É da lavra do jornalista Luís Nassif a análise: “Em fins dos anos 1960, a imprensa descobriu o jornalismo econômico. No início dos 70, o de negócios. No fim dos 70, o jornalismo crítico. Nos anos 80, o de serviços. Nos 90, o denunciatório. Nos anos 2000, falta à imprensa se descobrir”. Quando se trata de cobrir temas complexos, a crise de identidade do jornalismo transparece sem pejo. É o caso do tema “violência”, suscitado pelo brutal assassinato do menino João Hélio Vieites, no Rio de Janeiro.
Dois intelectuais de renome internacional, Renato Janine Ribeiro (da Universidade de São Paulo) e Andrea Lombardi (da Universidade Federal do Rio de Janeiro), protagonizaram um debate lapidar. Janine Ribeiro publicou o texto “Razão e sensibilidade”, no caderno “Mais” (jornal “Folha de S. Paulo”, em 18/02/2007) e Lombardi fez um contraponto (“A razão distorcida”) às idéias centrais do filósofo, no mesmo periódico (em 25/02/2007).
Janine Ribeiro escreve: “Se não defendo a pena de morte contra os assassinos, é apenas porque acho que é pouco. Imagino suplícios medievais, aqueles cuja arte consistia em prolongar ao máximo o sofrimento, em retardar a morte. Torço para que, na cadeia, os assassinos recebam sua paga”. O filósofo abre mão de qualquer atitude reflexiva, professa sua total submissão ao senso comum, num artigo que é uma incitação ao crime.
Por sua vez, Andrea Lombardi discute o papel do intelectual na sociedade: “Apontar para um caminho que é contrário ao corriqueiro e ao banal. (...) A sensibilidade e a razão devem estar a serviço de uma leitura nova e original, que defenda e abra sempre mais novos espaços de liberdade”. Ele acredita que “a violência crônica e brutal contra o pobre menino é provavelmente expressão de uma doença crônica, que convive com essa sociedade contemporânea, em suas entrelinhas ou em suas entranhas”. Lombardi finaliza defendendo: “Contra a violência, a pena de morte, contra corrupção que autoriza descrença, desengajamento, hipocrisia e cinismo, é necessário retomar uma atitude inconformada”.

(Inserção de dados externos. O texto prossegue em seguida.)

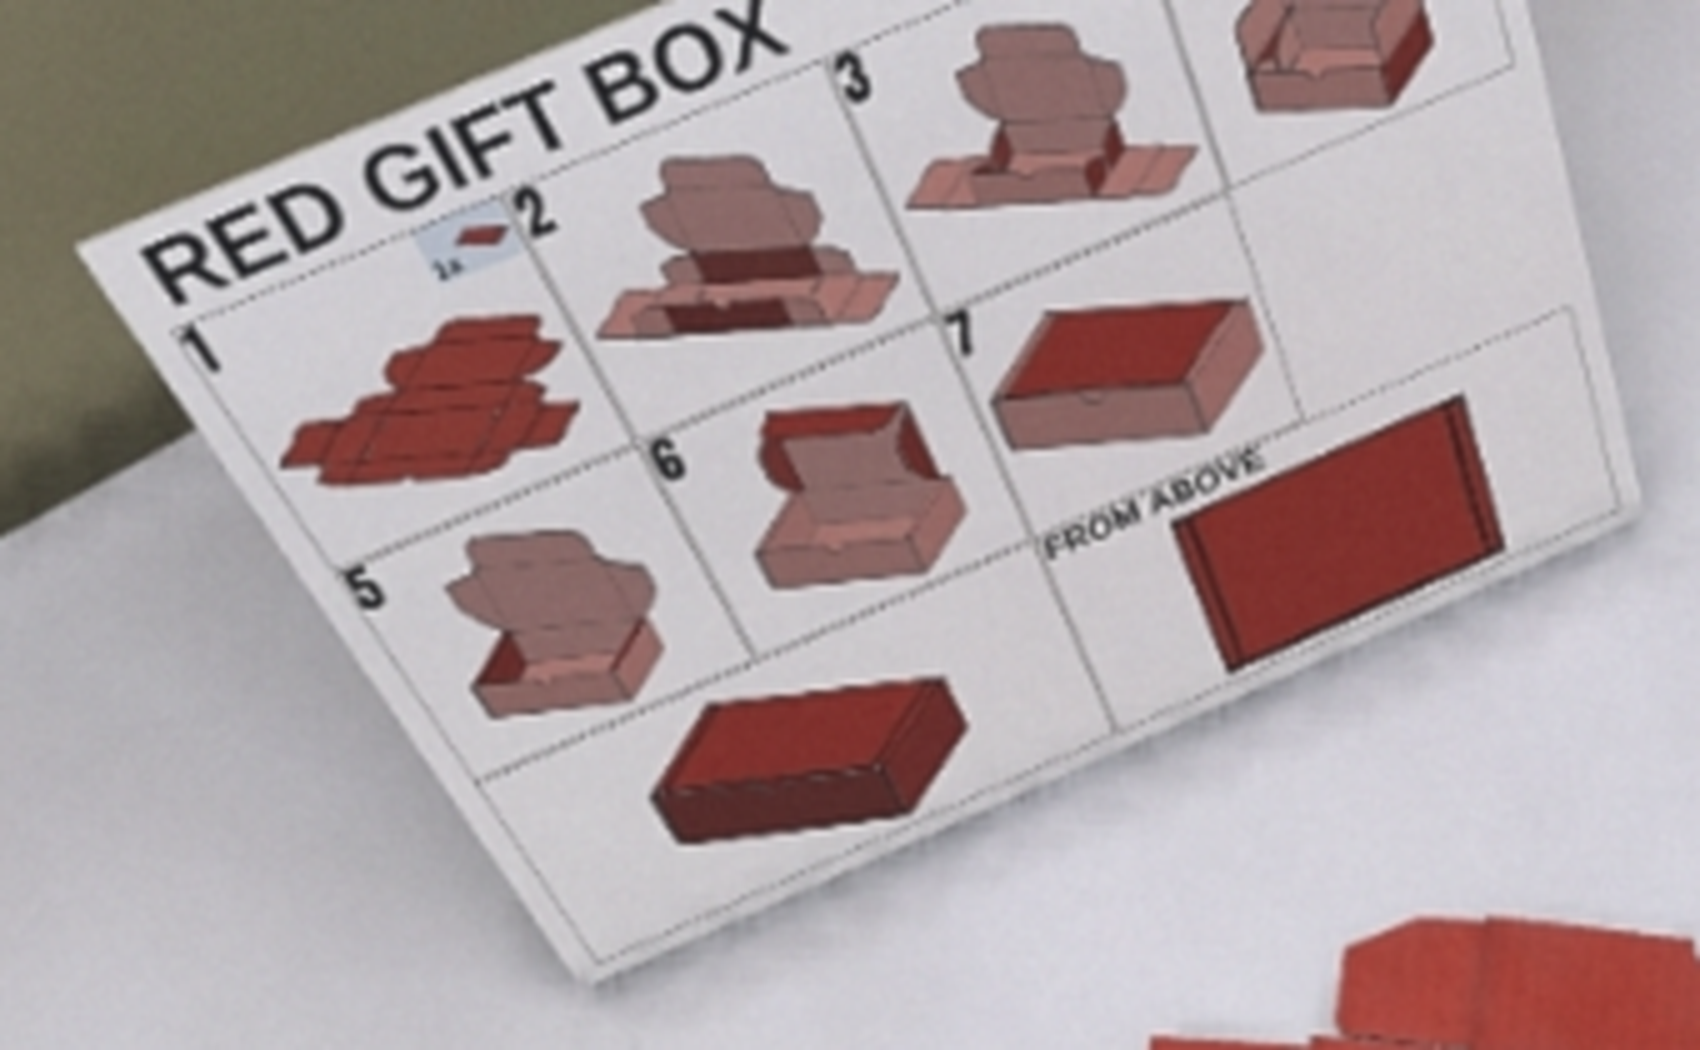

Valho-me desse diálogo para refletir também sobre o papel da mídia, considerando a premissa de Nassif. A filósofa Viviane Mosé vê os excluídos como seres “transparentes”. O “transparente” é um ser “in-visível” aos olhos e olhares da sociedade. Ora, logo é também alguém que não tem nenhum compromisso com a paz social e vive em um estado de liberação de instintos, para além da imaginação. A cobertura desse tipo de assunto deveria passar ao largo do maniqueísmo vulgar, que simplifica e impede a reflexão criadora. Não é o que se vê, com lamentável freqüência. As comunidades só são “manchetes de jornal” na hora da desgraça. A luta diária de muita gente boa (cidadãos e cidadãs anônimos, igrejas populares, ONGs, entes públicos etc.), na construção de uma outra vida, não é notícia – seguindo a máxima bovina de que “boa notícia não é notícia”, criada pela “objetividade” da escola americana.
As “saídas” emanadas das próprias comunidades massacradas, como nos exemplos da Central Única das Favelas, CUFA (www.cufa.com.br), da Cidade de Deus, o Afroreggae (www.afroreggae.org.br), de Vigário Geral, no Rio, representam esse gesto simbólico, ainda que nas “sombras” da mídia. Quem sabe, pautando e garantindo o debate público sobre iniciativas dessa natureza em todo país, a mídia não estaria se re-inventando, neste começo de século 21.